If three numbers are randomly selected from the set \( \{1,2,3,\dots,50\} \), then the probability that they are in arithmetic progression is: 

• A. \( \frac{3}{50} \)
• B. \( \frac{3}{98} \)
• C. \( \frac{3}{49} \)
• D. \( \frac{3}{25} \)

Hint:

To count sequences forming an arithmetic progression, consider choosing the middle term first and then counting valid common differences while ensuring values remain within the given set.

Answer 1

The Correct Option is B

Step 1: Total Ways to Select Three Numbers 
The given set is: \[ \{1,2,3,\dots,50\}. \] The number of ways to choose any three numbers from this set is: \[ \text{Total selections} = \binom{50}{3} = \frac{50!}{3!(50-3)!} = \frac{50 \times 49 \times 48}{6} = 19600. \] 

Step 2: Counting Selections that Form an Arithmetic Progression 
For three numbers to be in arithmetic progression, they must be of the form: \[ a-d, a, a+d. \] where \( a \) is the middle term, and \( d \) is the common difference. The constraints are: - \( a-d \geq 1 \), - \( a+d \leq 50 \). Rewriting: \[ 1 \leq a - d, \quad a + d \leq 50. \] The number of valid sequences is determined by choosing \( a \) and \( d \) such that they remain within the set boundaries. Counting possible values of \( (a,d) \): - The middle term \( a \) can be any value from 2 to 49. - The common difference \( d \) can range from 1 to \( \min(a-1, 50-a) \). Summing up all valid pairs: \[ 1 + 2 + \dots + 24 = \frac{24 \times 25}{2} = 300. \]

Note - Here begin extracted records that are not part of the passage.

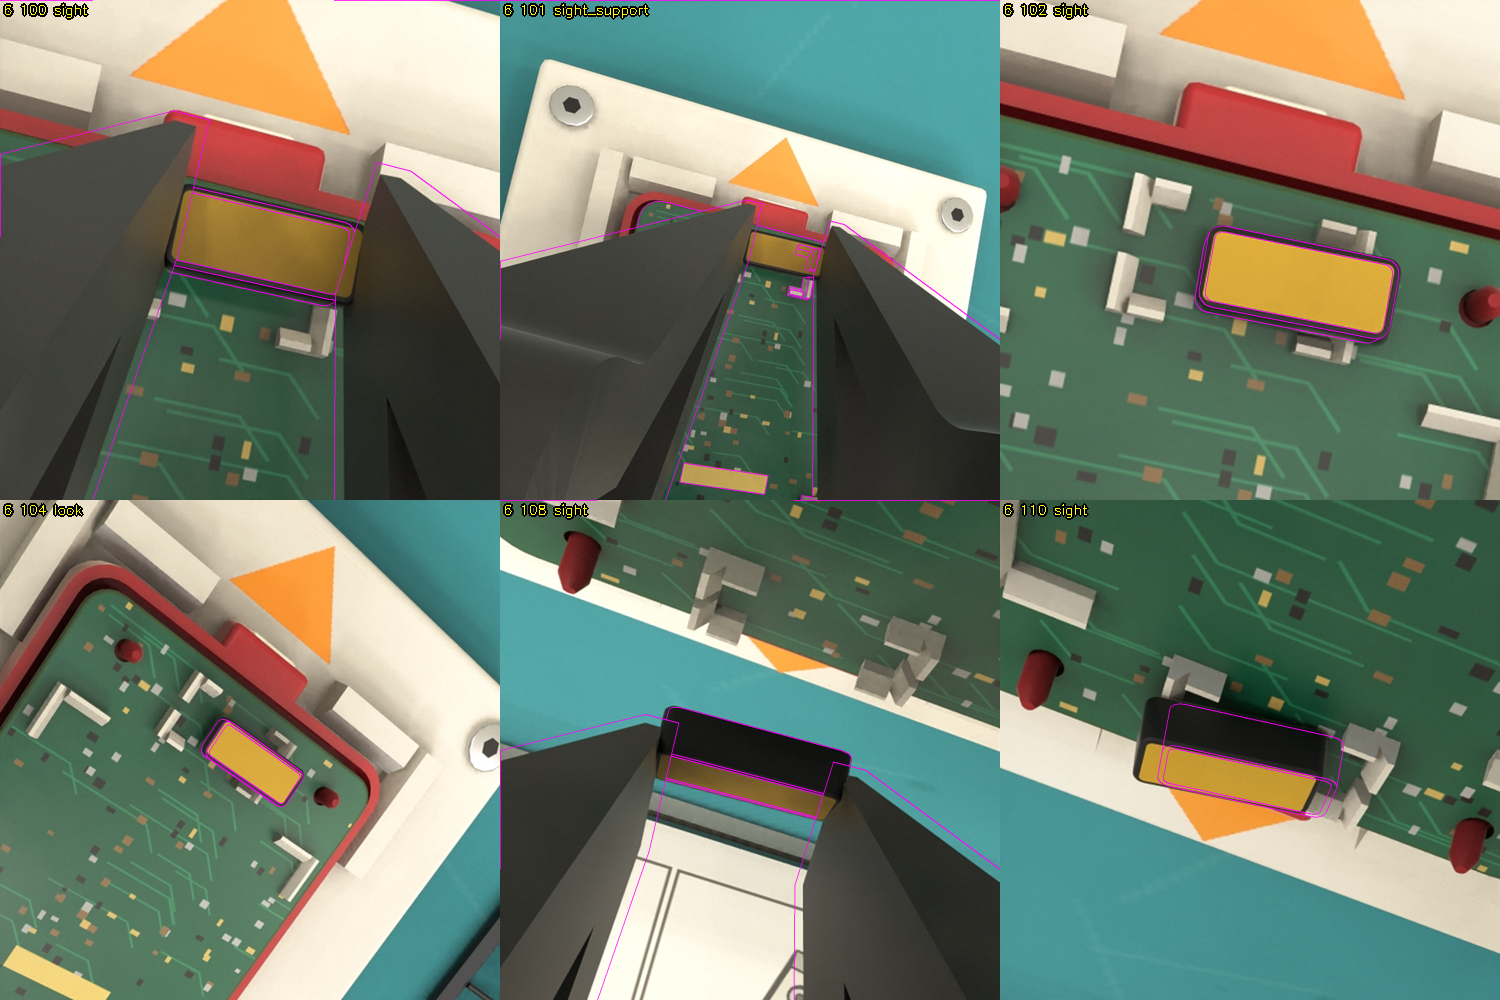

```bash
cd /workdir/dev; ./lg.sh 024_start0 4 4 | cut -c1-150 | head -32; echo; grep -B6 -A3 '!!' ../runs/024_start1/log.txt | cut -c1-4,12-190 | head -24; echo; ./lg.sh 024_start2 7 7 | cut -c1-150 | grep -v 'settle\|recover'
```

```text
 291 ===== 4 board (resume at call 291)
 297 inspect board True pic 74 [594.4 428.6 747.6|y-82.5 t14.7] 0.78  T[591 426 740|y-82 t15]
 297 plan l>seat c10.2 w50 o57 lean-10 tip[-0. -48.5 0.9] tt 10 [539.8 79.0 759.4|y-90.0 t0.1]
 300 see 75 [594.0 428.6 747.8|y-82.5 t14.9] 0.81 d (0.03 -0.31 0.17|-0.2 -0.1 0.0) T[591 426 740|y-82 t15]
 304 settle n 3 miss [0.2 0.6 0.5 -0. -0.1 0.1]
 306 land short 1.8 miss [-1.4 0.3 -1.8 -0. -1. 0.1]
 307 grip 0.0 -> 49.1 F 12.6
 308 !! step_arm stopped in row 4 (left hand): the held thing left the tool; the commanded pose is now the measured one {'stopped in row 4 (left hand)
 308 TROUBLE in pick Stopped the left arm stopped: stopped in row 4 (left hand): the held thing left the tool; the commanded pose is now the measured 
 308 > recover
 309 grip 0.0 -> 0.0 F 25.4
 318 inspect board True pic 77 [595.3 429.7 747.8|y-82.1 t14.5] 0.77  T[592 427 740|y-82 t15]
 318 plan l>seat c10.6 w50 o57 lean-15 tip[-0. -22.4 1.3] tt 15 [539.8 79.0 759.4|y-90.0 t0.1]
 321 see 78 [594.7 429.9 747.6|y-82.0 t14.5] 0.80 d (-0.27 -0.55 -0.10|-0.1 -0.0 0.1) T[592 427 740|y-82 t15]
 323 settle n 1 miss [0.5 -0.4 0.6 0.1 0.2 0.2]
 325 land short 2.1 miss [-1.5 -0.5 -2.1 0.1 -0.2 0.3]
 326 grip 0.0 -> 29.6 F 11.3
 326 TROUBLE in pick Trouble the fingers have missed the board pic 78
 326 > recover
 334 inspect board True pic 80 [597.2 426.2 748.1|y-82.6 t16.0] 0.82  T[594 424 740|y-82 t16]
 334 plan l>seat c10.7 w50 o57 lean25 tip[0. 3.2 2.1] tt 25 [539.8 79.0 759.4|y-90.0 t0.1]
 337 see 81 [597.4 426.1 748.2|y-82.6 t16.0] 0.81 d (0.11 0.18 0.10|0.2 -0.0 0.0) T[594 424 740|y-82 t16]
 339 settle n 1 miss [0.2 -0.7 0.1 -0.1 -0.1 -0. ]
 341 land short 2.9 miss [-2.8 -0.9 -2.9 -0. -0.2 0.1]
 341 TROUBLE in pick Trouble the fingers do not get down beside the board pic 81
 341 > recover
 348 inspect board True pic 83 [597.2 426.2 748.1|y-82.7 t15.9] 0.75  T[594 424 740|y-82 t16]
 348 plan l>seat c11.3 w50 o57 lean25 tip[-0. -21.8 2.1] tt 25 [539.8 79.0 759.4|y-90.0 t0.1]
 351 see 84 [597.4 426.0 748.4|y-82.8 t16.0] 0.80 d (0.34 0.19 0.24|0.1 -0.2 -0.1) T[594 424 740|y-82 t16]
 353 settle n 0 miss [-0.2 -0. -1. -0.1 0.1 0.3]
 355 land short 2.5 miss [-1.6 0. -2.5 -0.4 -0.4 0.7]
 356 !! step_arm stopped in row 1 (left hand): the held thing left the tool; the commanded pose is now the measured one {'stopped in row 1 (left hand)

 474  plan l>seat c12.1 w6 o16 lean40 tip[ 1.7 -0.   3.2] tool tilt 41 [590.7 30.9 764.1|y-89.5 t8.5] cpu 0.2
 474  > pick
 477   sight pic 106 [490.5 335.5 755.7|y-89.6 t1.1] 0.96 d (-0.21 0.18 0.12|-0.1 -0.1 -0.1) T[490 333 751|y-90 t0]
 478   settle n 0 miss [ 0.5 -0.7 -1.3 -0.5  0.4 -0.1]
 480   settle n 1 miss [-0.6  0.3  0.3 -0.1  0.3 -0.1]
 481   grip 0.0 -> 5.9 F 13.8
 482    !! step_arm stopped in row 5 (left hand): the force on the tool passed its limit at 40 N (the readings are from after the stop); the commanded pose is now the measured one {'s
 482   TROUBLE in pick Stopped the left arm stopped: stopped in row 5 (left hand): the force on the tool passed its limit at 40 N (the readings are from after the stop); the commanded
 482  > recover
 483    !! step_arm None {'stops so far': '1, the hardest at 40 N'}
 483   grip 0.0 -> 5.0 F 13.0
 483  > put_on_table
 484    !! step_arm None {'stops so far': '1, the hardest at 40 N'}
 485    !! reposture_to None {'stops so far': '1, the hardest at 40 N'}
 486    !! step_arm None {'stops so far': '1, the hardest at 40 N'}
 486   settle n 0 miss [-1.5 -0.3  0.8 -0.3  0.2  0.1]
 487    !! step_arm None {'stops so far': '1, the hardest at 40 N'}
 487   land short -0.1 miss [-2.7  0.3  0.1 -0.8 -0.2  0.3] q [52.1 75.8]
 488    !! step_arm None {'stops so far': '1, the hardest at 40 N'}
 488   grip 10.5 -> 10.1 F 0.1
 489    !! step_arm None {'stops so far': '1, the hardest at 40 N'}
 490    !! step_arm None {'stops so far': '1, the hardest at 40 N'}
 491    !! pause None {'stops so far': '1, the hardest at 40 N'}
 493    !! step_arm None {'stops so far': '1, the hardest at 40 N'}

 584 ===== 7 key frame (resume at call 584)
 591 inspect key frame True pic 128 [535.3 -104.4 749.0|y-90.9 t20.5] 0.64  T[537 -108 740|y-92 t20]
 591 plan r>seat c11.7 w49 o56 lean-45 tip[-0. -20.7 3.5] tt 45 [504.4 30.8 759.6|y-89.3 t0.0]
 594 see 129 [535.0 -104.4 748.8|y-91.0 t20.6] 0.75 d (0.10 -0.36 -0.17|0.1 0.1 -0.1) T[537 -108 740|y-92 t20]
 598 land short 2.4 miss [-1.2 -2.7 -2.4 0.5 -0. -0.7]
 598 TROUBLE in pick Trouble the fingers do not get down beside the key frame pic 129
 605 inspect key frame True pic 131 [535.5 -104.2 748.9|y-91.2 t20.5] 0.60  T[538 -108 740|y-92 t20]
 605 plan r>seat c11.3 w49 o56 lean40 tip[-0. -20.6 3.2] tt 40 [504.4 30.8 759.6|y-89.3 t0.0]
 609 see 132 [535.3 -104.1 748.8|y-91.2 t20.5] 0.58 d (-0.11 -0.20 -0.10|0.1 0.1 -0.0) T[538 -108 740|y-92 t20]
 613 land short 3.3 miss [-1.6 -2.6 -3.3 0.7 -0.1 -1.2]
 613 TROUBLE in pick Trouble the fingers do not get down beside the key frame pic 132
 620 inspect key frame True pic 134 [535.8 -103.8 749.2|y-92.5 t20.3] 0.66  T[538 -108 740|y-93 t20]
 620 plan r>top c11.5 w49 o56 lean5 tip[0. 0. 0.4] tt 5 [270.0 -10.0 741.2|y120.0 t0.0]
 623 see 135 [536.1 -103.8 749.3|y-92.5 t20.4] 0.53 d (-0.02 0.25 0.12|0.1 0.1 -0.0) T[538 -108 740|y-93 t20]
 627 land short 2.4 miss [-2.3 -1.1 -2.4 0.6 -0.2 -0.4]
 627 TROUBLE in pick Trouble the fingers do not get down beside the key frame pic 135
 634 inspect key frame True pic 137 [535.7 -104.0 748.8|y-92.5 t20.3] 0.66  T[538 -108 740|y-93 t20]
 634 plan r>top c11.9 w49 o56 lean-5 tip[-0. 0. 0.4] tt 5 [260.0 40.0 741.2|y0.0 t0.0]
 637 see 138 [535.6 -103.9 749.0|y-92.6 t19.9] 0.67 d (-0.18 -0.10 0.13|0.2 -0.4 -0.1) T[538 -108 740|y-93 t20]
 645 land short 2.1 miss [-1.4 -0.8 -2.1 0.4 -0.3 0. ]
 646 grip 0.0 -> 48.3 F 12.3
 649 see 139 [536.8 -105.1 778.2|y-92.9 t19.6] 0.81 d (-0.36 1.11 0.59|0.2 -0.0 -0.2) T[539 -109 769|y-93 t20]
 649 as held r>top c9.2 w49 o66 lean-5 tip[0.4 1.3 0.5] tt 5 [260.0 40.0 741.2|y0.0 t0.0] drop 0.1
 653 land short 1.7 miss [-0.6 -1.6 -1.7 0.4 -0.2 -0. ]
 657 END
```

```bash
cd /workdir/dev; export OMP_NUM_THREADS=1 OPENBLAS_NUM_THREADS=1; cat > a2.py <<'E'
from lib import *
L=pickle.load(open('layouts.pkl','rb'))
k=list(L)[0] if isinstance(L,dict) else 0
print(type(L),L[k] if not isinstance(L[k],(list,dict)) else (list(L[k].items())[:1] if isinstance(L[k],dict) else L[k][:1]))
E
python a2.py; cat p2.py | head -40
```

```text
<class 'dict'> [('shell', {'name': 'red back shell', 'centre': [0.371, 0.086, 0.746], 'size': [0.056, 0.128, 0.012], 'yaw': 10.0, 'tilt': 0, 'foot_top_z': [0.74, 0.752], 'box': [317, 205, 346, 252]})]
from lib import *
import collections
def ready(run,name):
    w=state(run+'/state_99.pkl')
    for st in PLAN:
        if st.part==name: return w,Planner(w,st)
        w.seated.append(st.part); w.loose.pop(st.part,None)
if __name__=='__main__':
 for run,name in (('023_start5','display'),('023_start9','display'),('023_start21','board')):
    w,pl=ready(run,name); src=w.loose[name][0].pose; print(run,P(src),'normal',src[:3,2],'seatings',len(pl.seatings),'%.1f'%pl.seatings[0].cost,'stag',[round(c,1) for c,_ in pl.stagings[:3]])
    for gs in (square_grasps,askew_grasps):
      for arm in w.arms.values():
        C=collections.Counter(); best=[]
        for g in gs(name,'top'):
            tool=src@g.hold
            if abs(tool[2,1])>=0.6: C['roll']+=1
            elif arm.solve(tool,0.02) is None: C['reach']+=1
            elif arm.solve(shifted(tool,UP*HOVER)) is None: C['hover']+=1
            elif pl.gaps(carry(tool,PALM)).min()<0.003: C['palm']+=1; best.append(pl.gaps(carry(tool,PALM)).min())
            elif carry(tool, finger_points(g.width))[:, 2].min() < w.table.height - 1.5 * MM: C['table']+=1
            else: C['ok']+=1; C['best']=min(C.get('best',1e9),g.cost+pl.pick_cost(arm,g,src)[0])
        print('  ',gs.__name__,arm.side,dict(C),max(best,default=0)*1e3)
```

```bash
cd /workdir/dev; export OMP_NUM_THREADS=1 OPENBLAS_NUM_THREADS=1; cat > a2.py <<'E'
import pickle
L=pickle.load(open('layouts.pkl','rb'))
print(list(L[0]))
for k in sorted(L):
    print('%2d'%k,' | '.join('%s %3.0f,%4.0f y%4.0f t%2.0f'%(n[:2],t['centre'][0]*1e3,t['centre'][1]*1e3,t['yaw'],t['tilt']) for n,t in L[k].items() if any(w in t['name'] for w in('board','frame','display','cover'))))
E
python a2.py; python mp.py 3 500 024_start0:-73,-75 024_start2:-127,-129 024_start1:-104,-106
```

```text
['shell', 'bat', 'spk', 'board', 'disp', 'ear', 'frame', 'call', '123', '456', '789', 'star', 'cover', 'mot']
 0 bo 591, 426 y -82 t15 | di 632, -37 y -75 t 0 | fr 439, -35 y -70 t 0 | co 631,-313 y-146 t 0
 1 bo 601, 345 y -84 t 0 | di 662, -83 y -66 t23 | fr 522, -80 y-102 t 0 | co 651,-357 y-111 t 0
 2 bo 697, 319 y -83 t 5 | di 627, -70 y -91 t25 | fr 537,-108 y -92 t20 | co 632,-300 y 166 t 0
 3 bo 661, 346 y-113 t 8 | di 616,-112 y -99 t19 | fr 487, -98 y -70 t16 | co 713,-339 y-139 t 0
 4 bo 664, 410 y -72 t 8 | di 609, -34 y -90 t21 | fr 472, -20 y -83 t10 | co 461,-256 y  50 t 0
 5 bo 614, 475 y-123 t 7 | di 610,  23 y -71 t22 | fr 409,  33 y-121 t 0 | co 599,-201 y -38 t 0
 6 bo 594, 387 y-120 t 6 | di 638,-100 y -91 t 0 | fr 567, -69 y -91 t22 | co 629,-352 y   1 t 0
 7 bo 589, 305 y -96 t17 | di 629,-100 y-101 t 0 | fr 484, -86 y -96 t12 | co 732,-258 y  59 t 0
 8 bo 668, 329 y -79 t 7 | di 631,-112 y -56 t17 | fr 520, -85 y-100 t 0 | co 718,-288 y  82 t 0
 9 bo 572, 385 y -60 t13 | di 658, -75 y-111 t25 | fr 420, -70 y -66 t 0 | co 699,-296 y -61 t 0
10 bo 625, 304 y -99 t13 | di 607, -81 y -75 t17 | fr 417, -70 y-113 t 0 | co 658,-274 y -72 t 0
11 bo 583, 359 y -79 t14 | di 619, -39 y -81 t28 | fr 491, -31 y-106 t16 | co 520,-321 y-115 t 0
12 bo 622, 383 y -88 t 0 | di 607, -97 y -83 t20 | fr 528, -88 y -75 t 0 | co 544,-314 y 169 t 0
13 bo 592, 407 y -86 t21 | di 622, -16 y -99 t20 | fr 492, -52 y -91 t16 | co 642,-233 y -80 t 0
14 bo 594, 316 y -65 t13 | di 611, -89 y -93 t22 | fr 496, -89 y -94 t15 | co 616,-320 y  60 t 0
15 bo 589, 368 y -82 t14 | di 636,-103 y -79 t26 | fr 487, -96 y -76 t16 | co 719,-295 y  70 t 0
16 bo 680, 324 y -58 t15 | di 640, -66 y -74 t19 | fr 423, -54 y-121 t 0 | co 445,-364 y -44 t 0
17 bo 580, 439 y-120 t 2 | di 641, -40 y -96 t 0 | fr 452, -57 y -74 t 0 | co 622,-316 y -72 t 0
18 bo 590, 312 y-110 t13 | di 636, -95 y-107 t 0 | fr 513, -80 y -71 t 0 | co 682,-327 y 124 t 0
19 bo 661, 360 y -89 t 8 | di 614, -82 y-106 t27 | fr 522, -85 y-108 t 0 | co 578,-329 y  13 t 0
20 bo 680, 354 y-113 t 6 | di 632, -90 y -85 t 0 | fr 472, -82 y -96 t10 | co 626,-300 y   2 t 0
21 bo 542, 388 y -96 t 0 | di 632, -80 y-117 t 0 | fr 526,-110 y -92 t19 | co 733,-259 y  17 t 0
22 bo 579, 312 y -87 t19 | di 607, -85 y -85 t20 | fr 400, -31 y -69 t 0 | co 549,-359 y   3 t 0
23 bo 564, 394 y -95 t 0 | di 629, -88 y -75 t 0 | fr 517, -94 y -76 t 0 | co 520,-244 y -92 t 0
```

Step 3: Computing Probability 
\[ P(\text{AP}) = \frac{\text{favorable cases}}{\text{total cases}} = \frac{300}{19600}. \] Simplifying: \[ P(\text{AP}) = \frac{3}{98}. \] 

Step 4: Conclusion 
Thus, the final probability that three randomly selected numbers form an arithmetic progression is: \[ \boxed{\frac{3}{98}}. \]